Everything's just small. There's very little of interest in the conversational options that don't advance the story, and only a few options do anything.
But this was made in 4 hours, and I'm honestly impressed at how much they packed in in that time. And some of the characters are described very well (especially Orlok and Lycan).
This is pretty good for a 4-hour-or-less game. You meet death in some sort of spiritual limbo, and you get the chance to redeem your soul through playing chess.
Instead of placing ships on a grid, your position is pre-selected and your guesses come from a menu. I won the first time I played, but I don't know if it was rigged to always win or if it was just random chance.
There are some interesting thoughts on the freedom of the soul, but I feel like the whole thing could use some more fresh takes. But that's hard to do in 4 hours, so I'm overall pretty happy with this game.
This is an interesting short game. You have to create a character to run through a short horror story.
But the narrator, Pallas, wants your creation to be incredibly detailed. While each choice has narrow options (as commented on by the narrator), there are many options to be had before the impending disaster.
I liked it. Near the middle, I started clicking fast through several similar/repetitive options, but I think that's part of the experience.
The game overall seems well polished for something made in less than 4 hours. The emotional moments didn't 100% land for me, but it was good overall.
This is a short game written in 4 hours in which you stumble upon a shrine on a journey.
It reminded me or Caleb's Cannonfire Concerto, which is perhaps the Choicescript game that personally affected me the most. The surreal atmosphere (which is similar to his earlier games released this year) is splendid.
-Polish. As is expected for a 4-hour game, there is a lot that is not implemented or otherwise confusing with the parser.
+Descriptiveness: A lovely and vivid world, if dark.

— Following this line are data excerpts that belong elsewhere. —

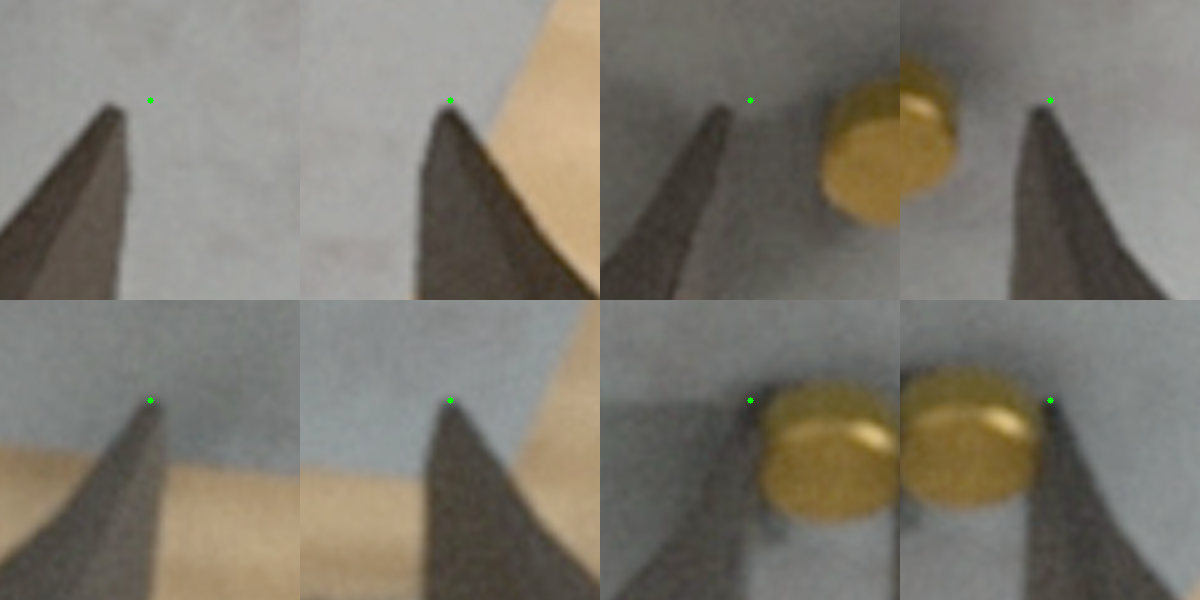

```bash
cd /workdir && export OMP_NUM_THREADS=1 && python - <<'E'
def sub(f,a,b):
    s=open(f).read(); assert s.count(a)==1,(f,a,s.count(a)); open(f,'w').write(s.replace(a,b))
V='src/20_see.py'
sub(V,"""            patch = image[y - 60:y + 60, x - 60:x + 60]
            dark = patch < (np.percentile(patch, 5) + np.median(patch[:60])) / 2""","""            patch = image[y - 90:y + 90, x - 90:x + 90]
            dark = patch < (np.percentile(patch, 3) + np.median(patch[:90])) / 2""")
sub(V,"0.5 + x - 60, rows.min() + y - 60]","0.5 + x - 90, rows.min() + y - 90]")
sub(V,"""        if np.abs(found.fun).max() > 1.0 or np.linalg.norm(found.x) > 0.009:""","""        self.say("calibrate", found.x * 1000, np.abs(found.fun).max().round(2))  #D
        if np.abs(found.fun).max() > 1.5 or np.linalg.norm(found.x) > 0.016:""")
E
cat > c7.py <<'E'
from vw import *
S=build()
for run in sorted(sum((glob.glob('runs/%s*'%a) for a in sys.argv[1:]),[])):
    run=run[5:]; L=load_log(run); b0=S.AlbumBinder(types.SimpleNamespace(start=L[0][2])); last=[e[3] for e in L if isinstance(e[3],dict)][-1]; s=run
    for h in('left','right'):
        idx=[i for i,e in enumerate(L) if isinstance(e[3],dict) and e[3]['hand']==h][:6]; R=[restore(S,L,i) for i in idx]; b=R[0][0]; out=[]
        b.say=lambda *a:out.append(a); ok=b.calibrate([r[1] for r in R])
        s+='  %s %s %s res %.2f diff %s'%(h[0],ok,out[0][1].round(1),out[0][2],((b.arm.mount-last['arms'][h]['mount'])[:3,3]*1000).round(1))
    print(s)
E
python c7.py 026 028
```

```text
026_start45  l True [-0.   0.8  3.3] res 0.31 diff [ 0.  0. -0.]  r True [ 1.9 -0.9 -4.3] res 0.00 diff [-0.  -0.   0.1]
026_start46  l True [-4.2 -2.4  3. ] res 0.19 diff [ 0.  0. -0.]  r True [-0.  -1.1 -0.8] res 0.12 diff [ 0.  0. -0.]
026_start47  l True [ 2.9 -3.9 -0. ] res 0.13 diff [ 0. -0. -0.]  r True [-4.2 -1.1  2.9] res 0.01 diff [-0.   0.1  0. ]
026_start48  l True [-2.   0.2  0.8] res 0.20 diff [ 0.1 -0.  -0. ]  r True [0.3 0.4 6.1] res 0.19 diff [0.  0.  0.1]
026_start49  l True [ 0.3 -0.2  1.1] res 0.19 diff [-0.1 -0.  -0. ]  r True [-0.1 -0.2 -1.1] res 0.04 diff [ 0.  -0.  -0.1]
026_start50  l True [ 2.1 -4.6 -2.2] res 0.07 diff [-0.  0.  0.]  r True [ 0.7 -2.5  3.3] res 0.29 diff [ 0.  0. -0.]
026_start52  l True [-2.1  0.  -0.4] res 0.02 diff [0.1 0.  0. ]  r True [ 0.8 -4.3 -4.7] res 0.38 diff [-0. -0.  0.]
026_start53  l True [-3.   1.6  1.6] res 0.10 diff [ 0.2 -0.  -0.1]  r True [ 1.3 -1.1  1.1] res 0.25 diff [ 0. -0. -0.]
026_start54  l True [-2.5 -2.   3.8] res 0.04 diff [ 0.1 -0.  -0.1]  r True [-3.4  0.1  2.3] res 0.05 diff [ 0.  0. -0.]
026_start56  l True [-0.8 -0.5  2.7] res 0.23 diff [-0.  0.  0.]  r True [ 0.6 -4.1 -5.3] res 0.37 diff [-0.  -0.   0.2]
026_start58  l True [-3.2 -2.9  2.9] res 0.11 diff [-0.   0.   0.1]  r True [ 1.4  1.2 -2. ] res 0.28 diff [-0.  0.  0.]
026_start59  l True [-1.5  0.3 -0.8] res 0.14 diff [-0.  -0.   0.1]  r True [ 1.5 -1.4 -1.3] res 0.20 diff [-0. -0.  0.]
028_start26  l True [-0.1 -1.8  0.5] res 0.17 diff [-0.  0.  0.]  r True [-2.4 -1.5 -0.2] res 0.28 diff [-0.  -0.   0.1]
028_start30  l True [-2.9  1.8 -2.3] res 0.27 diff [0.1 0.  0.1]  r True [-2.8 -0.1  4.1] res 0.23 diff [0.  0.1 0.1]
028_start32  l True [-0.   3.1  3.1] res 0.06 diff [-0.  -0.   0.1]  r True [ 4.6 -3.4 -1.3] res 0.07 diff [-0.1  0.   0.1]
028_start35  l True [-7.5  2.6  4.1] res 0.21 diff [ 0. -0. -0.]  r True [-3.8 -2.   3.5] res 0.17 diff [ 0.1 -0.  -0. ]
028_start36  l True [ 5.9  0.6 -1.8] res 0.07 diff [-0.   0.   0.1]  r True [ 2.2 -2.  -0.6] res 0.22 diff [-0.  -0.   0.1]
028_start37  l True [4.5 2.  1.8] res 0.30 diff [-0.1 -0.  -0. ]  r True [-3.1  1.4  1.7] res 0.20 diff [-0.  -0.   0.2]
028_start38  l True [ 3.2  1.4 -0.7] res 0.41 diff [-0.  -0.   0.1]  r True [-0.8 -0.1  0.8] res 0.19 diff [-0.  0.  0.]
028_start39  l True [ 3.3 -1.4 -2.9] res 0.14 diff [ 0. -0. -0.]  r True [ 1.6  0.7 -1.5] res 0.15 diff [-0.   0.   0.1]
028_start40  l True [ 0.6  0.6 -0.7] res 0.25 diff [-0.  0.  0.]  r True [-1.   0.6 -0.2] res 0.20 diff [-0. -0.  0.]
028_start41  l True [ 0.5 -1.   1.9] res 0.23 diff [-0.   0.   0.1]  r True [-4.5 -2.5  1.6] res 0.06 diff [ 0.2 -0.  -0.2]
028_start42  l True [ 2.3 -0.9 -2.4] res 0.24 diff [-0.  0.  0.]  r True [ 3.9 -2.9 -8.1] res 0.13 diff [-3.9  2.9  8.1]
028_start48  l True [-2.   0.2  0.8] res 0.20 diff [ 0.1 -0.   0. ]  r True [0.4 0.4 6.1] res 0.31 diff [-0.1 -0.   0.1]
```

+Interactivity: The puzzles felt directly connected to the narrative and lent it more emotional impact.
+Emotional impact: The twig-pilgrim was my favorite part.
+Would I play again? Yes, I like this game.
This game is essentially a small snippet of a horror story told over 4-6 pages. Like the blurb suggests, it's 175 words.
It's completely linear, but I think the interactivity actually works for it here, as it paces the story well and allows for surprise more than would be feasible in a static format.
My rating system is designed to accomodate micro games, so I'm giving it stars for emotional impact, interactivity and descriptiveness but not for polish (there are typos which, in a 175 word game, should really be easy to fix using grammarly or something similar) or replayability. Even with the typos fixed, I would still give 3 stars, as the interactivity is only okay, not great. But fun little game.
This game reminded me of Princess Mononoke crossed with Hybras from Sunless Skies.
You are essentially a gig worker trespassing in a national park to scavenge various psychotropic mushrooms which have properties far beyond the ones we have in real life. Normal mushrooms give you 1 cent a cap (fairly consistent with real gig jobs like Amazon Turk), while the King's Breakfast could pay off your rent.
It seems that worldbuilding by far is the biggest part of gameplay. More than half of my play time was spent reading the guide book, and it could have served just as well in static form, but it made finding mushrooms later on more fun.
It's weird to say, but I think that later gameplay reminded me of nothing more than the original Zork. I remember playing Zork as a kid and finding some weird stuff and thinking "I have no idea how this all connects", and getting the idea that there was way more out there. I later went and looked at the code of this game and found that there was way more out there, but the effect still persisted.
I don't know if that particular combination of deep lore dive + unpredictable trip in the woods worked for me interaction-wise, but I appreciated the polish, descriptivenes, emotional impact and replayability of the game.